Another approach to this paradox is to simply state that the object will continue to exist, since by definition an irresistible force is an immovable object.

[edit] Solutions

the iresistable force is not imovable so it will move towards the imovable object until it is superimposed on the the imovable object producing a imovable object with an iresistable force (ct).

Many possible solutions have been proffered, including one that has the immovable object never moving and the irresistible force never stopping; the irresistible force becomes exponentially slower forever, in order to avoid violating the trait of the immovable object, and so the two never actually collide. A similar solution has the two objects pass through one another, so the force never stops and the object never moves. Neither is a real solution, as the question is "What happens when an irresistible force meets an immovable object?" Another idea is that the irresistible force will remove a piece from the immovable object or the irresistible force will deflect similar to a light beam on a mirror. Some may maintain that as both have equal physical power (infinity), they will merely cancel each other out and neither will move.
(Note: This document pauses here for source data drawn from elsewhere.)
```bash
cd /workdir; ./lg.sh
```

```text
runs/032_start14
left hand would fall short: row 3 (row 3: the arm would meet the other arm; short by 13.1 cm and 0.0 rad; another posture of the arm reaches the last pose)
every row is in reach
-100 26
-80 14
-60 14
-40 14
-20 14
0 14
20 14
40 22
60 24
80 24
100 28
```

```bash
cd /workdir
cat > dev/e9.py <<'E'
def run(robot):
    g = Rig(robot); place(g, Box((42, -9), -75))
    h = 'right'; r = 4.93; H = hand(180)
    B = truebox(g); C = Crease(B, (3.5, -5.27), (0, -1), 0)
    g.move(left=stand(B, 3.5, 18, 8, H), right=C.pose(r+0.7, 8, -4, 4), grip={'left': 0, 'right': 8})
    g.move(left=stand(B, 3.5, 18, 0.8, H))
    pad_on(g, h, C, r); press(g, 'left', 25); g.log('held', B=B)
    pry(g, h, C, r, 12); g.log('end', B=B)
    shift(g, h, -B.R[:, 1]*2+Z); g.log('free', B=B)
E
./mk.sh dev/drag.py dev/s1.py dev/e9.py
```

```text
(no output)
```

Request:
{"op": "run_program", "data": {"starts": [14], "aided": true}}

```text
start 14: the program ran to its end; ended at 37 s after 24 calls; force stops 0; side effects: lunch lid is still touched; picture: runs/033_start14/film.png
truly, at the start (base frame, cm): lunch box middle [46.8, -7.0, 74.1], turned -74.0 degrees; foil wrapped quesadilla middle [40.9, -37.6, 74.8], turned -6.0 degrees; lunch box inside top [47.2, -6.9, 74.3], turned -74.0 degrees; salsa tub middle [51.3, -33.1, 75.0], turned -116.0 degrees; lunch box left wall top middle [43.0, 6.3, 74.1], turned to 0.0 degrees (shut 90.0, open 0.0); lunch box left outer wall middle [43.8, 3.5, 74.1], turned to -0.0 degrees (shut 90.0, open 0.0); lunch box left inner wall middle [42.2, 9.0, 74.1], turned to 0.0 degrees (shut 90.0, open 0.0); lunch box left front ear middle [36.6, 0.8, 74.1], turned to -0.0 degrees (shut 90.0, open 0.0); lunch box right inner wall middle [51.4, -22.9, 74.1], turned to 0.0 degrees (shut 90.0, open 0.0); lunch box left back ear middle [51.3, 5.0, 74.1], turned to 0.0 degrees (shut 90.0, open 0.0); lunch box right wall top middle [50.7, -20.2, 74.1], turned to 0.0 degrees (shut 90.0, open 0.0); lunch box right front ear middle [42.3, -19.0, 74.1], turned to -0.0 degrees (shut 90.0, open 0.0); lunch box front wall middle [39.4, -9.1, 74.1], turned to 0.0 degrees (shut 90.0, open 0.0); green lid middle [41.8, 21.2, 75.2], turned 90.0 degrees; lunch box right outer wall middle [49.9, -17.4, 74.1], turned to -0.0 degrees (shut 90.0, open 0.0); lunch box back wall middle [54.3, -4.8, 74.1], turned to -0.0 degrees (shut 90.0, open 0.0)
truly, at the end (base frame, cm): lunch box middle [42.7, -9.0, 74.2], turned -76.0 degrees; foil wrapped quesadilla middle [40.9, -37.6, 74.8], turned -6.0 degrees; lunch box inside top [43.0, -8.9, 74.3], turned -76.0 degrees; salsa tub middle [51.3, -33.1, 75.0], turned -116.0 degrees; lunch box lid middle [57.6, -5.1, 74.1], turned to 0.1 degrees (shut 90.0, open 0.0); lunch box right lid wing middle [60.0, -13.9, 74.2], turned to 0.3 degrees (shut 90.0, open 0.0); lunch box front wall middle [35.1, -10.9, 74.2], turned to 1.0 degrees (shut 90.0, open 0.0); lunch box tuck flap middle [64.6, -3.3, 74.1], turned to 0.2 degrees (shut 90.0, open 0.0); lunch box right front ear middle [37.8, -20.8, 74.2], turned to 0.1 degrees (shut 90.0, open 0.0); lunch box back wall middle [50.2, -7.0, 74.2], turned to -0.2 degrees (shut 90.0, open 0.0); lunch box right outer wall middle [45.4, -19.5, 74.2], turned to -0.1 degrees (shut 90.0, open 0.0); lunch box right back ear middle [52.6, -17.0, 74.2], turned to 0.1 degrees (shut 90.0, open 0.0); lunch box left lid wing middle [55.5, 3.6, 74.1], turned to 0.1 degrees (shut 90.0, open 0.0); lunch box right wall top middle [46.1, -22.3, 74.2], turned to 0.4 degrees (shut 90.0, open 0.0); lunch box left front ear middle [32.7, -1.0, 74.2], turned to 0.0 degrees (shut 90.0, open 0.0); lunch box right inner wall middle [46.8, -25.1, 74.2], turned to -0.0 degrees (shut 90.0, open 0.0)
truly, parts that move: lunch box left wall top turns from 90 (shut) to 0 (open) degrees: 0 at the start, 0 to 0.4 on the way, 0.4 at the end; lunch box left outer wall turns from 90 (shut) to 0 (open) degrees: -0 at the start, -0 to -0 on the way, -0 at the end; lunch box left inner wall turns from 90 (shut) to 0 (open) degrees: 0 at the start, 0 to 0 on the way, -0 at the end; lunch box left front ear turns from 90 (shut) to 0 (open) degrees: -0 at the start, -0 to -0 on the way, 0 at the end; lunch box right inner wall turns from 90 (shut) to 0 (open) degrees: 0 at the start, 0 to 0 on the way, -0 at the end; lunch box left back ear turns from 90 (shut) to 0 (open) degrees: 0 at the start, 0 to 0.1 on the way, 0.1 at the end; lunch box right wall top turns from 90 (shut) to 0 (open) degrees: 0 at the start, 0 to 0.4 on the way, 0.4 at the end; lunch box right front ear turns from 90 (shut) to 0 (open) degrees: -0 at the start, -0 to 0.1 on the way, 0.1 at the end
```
[edit] The irresistible force paradox in popular culture

  • In the NFL, these terms are commonly used to describe a game when a high-powered offense meets an excellent defense.
  • In a Knight Rider episode (Trust doesn't Rust), the paradox is wrongly attributed to Zeno of Elea and its meaning is intentionally distorted.
  • In the 2002 World Cup final between Brazil and Germany, Brazil was referred to as the irresistible force (as they had scored more goals than any other team), and Germany as the unmovable object (as they had only conceded one goal in the whole tournament). Brazil won.
  • A variant of the paradox appears in the novel Walking on Glass by Iain Banks, where the solution is: "the immovable object moves; the unstoppable object stops."
  • Another answer is given in a MENSA puzzle book by Victor Serebriakoff (the former head of MENSA): by allowing the two to come together, a realistic answer that matches the semantics of the question is "an inconceivable event".
  • In World of Warcraft. when a player gets exalted reputation with the Alterac Valley battleground, among the rewards are The Unstoppable Force (a two-handed mace) and The Immovable Object (a shield). While they are specifically made for player versus player combat, they have no special properties contradicting each other, so the paradox itself is not addressed in-game.
  • The former X-Men villain known as Juggernaut used to be known as the unstoppable force. Another X-men villain called Blob, is said to be immovable, though he has been moved before by beings such as the Hulk. Many fans have had discussions over what would happen if the Juggernaut ran into the Blob.
  • Jarvis Cocker references the paradox (in a sexually suggestive way) in the Pulp song "Seductive Barry" (on the album This Is Hardcore), concluding that "when the immovable (or unmovable) object meets the unstoppable force, there's nothing you can do about it." Many lyrics websites misquote him as saying "unbelievable object".
  • In the comic All Star Superman, Lois is threatened with death by the Ultra-Sphinx. To save her, Superman must answer the Ultra-Sphinx's question correctly: "What happens when the unstoppable force meets the immovable object?" He thinks for a moment, and then correctly answers: "They surrender".
  • The tagline of the 1988 movie Bulletproof is "An unstoppable force is about to meet an unmovable object!"